O que a Igreja é hoje, sua prática e modo de vida, ou seja, a sua “praxis”, é resultante do seu ensino. Ao contrário da época áurea do calvinismo, pietismo, metodismo e dos anabatistas, por exemplo, temos um ensino muito mais superficial hoje em dia. Isso quando se pode identificar algum padrão e consistência no ensino. E como dissemos, o Evangelho é apresentado na forma de um produto “vendável”, e de forte apelo emocional e prático, quase que sob medida, para as necessidades do povo. Não que não se pregue as Escrituras e não se exalte a Jesus, mas o ensino vem sempre limitado a um escopo de interesse circunstancial. Não estamos querendo diminuir a importância dessa pregação, que de uma forma ou de outra, traz as pessoas para mais perto de Jesus, possibilita a sua salvação e tira milhões de pessoas dos vícios e da iniquidade – pessoas que de outra forma estariam perdidas. A nossa análise tem o objetivo de buscar o aperfeiçoamento que todos nós precisamos para o cumprimento eficaz da nossa missão, conforme Mateus 28.19-20.

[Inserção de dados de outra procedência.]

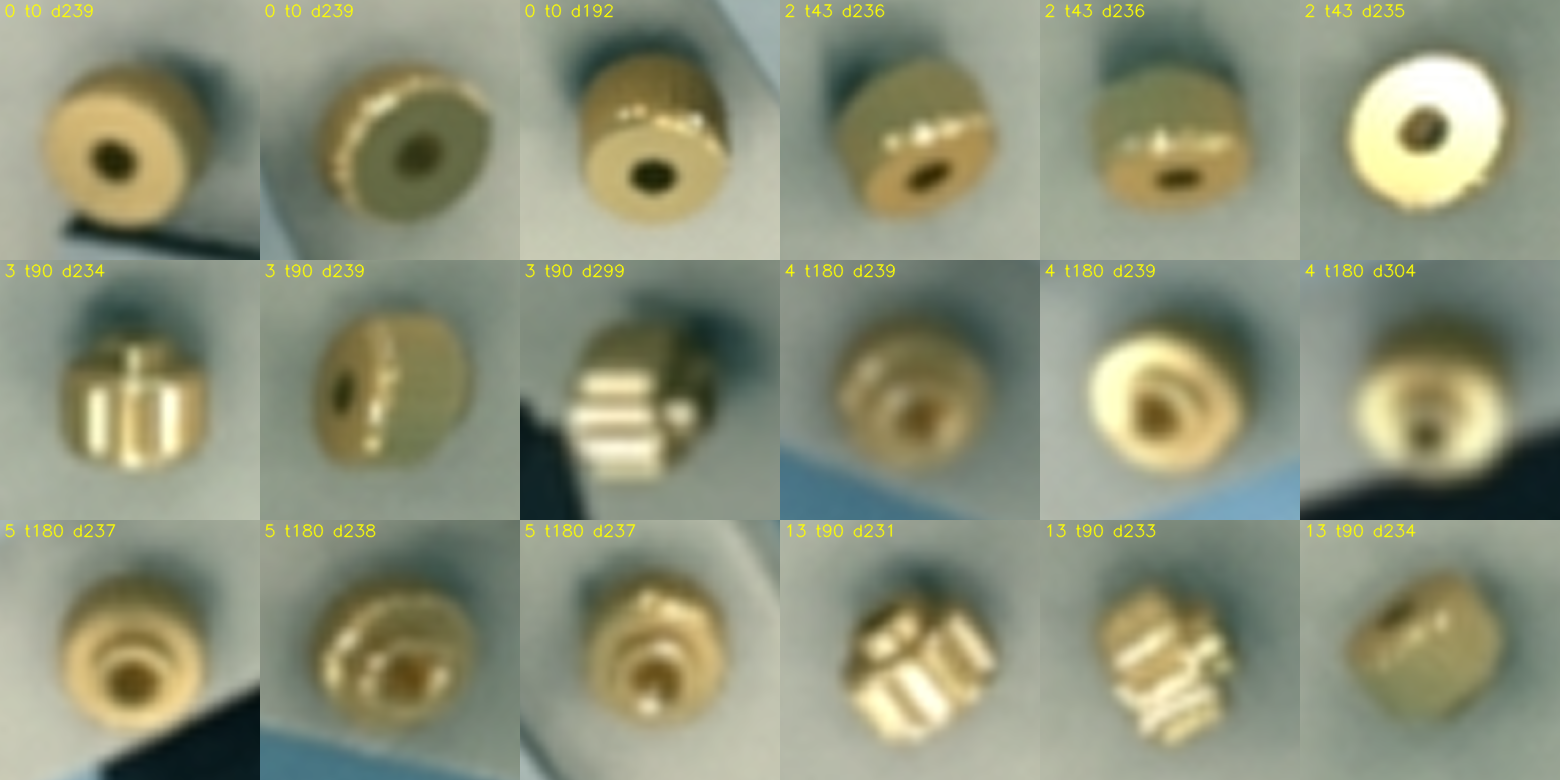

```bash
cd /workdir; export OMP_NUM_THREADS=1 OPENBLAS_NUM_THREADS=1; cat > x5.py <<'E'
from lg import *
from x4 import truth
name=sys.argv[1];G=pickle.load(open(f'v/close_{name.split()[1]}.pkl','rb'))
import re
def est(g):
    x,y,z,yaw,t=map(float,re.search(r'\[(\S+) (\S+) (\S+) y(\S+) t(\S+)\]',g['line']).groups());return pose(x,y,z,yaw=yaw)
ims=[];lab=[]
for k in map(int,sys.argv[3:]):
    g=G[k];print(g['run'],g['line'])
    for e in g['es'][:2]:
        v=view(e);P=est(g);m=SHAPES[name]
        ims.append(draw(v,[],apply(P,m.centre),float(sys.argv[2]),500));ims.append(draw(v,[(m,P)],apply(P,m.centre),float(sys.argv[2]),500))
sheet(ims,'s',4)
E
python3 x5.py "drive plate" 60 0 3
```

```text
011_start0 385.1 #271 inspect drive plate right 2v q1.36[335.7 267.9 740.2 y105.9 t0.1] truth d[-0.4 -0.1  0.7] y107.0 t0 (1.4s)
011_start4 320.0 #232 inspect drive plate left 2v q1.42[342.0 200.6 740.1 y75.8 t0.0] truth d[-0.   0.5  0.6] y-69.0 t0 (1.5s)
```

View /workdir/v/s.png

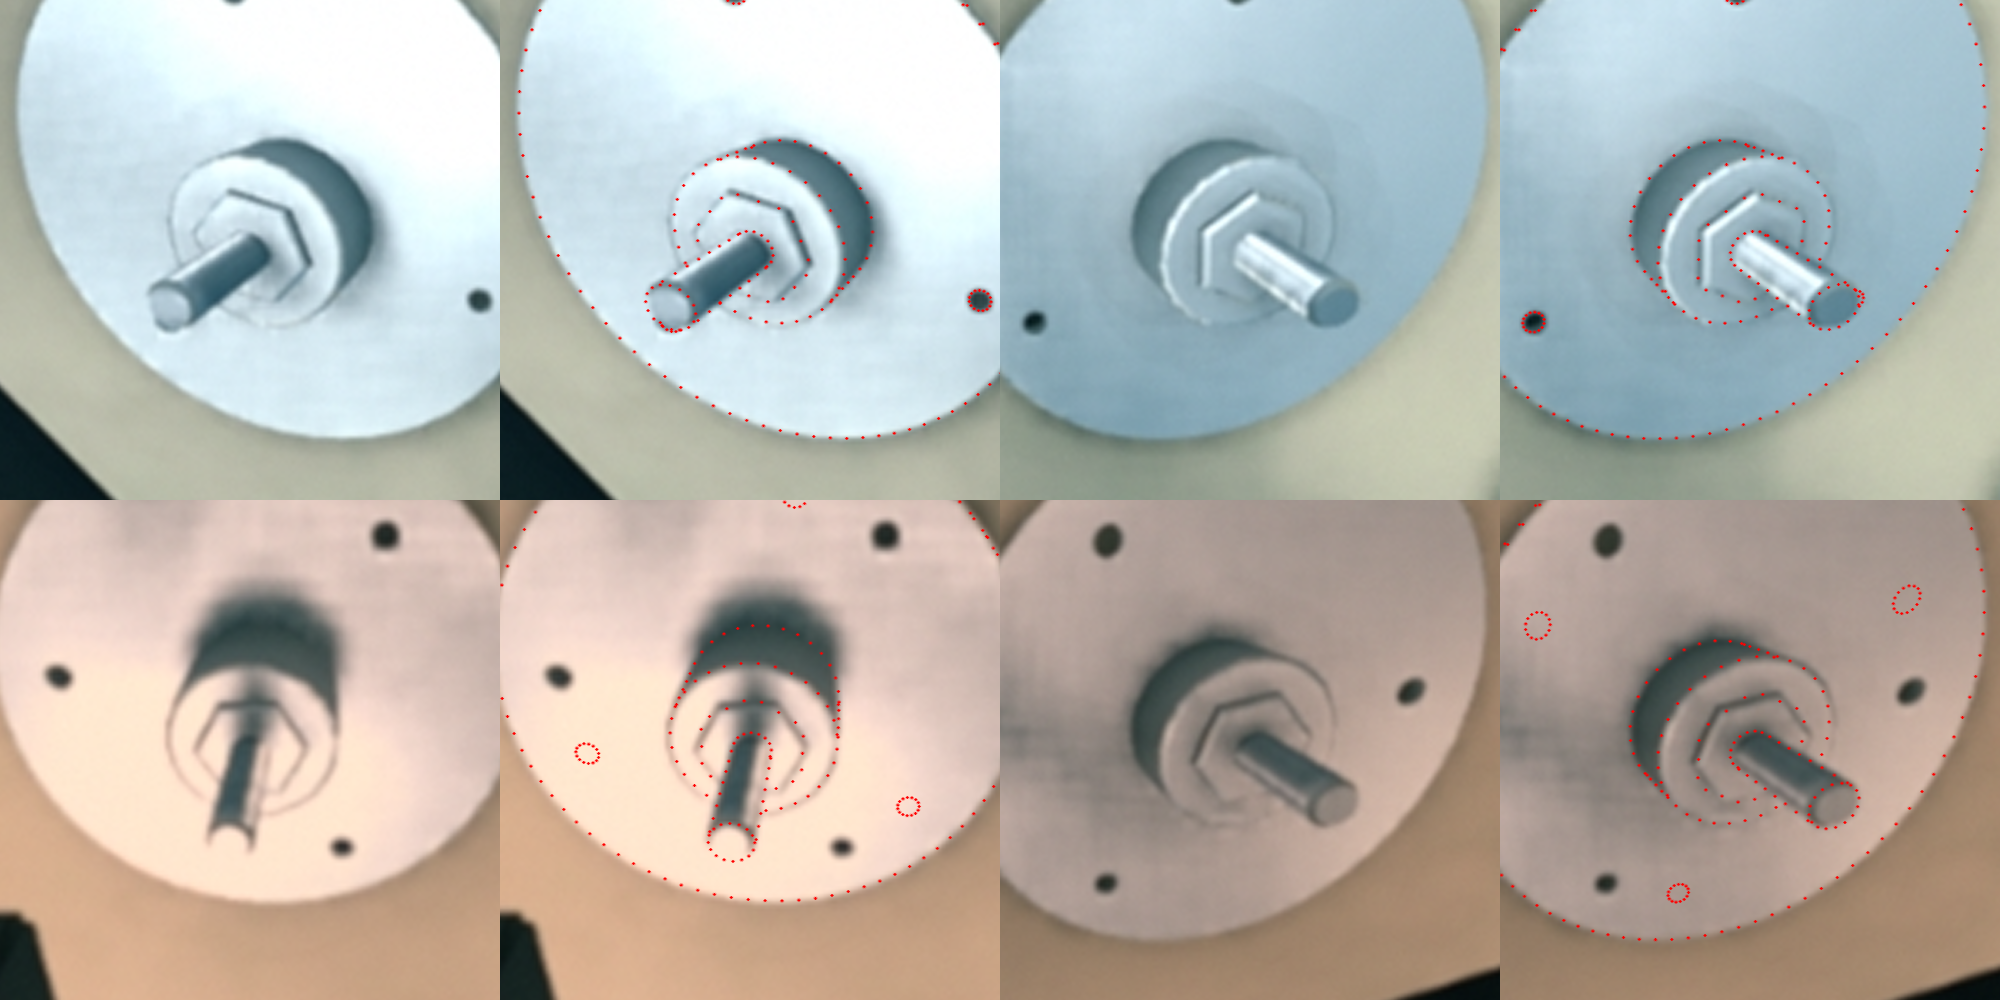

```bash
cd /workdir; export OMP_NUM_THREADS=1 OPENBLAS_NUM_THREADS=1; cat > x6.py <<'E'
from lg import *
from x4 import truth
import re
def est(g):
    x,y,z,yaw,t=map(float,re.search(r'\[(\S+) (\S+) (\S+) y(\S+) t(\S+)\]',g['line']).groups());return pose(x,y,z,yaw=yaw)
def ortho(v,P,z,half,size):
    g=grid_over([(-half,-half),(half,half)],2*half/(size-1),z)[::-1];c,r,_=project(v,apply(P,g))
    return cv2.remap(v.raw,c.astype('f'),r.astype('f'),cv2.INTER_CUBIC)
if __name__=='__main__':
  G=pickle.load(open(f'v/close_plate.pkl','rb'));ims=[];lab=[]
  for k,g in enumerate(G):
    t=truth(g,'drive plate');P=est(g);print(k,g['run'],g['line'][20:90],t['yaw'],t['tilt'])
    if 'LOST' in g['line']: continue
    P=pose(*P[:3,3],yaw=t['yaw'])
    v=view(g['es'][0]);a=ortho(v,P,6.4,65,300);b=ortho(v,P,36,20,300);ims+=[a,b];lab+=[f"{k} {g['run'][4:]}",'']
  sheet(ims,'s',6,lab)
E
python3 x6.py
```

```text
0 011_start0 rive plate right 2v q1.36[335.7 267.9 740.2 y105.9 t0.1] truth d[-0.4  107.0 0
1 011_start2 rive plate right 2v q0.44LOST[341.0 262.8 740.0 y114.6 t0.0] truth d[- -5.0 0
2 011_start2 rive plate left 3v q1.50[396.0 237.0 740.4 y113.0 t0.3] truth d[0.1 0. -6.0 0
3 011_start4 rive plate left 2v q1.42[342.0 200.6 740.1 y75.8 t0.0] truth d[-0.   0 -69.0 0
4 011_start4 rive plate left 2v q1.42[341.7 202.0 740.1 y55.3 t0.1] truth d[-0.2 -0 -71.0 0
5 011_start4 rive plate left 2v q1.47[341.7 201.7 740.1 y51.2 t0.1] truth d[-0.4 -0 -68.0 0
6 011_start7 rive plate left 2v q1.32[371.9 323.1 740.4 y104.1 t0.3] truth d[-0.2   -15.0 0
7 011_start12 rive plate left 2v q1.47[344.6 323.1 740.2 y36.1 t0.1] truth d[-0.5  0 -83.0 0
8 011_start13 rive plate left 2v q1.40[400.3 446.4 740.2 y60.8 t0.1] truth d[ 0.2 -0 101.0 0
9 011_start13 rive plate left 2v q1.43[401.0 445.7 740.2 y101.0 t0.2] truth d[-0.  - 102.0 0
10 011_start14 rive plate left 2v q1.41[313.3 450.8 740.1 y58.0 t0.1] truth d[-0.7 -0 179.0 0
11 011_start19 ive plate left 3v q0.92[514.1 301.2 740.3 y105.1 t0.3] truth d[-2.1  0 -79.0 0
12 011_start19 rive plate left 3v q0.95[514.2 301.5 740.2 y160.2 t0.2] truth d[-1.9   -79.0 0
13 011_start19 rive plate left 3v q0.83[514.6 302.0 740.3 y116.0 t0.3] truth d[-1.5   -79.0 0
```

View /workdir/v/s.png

Se levarmos a sério os ensinamentos de Jesus e dos apóstolos, veremos que o objetivo das Escrituras é a transformação do discípulo, para que ele alcance a maturidade e torne-se uma expressão do Reino de Deus. Tome-se como exemplo o texto de Efésios 4.17 a 5.33. Leia todo esse texto com atenção e perceba como o ensino apostólico conduzia a uma praxis, a um modo de vida que abrange todos os seus aspectos, a forma como vive e se relaciona com o mundo, sua postura, seu comportamento, seus valores, a sua vida familiar, o relacionamento conjugal, a educação dos filhos e o respeito e obediência aos pais. Conduzia a uma vida prática e de inserção na sociedade que produzia uma expressão dos valores do Reino.
Em certos setores da Igreja hoje, temos também uma pregação excessivamente mística e etérea, uma palavra que só parece fazer algum sentido na igreja e entre irmãos, sem conexão clara com o dia a dia das pessoas. Cristãos nesse contexto se tornam pessoas descoladas dos problemas reais à sua volta, vivendo como nefelibatas, causando mais estranheza do que uma expressão real perceptível pelo homem comum. É uma praxis embebida em um emocionalismo sem muito impacto sobre o caráter e vida real destes cristãos, comprometendo a qualidade da sua influência e testemunho.
Em meio a esse mundo corrompido e tão cheio de maldade e insensibilidade, a Igreja deveria ser a reserva moral e ética da sociedade. É necessário que ela se levante com uma nova expressão do cristianismo, que reflita os valores e o caráter de Cristo. Que evangelize e discipule as nações, que seja o sal que influencia e preserva, e a luz que traz revelação e sabedoria.
Roberto Coutinho
(1) Max Weber, “A Ética Protestante e o Espírito do Capitalismo”, 11ª Edição, (São Paulo: Editora Pioneira, 1996 [1904-05]).
(2) Franklin Ferreira, “Uma Introdução à Max Weber e à Obra ‘A Ética Protestante e o Espírito do Capitalismo'”. Fides Reformata 5/2 (2000).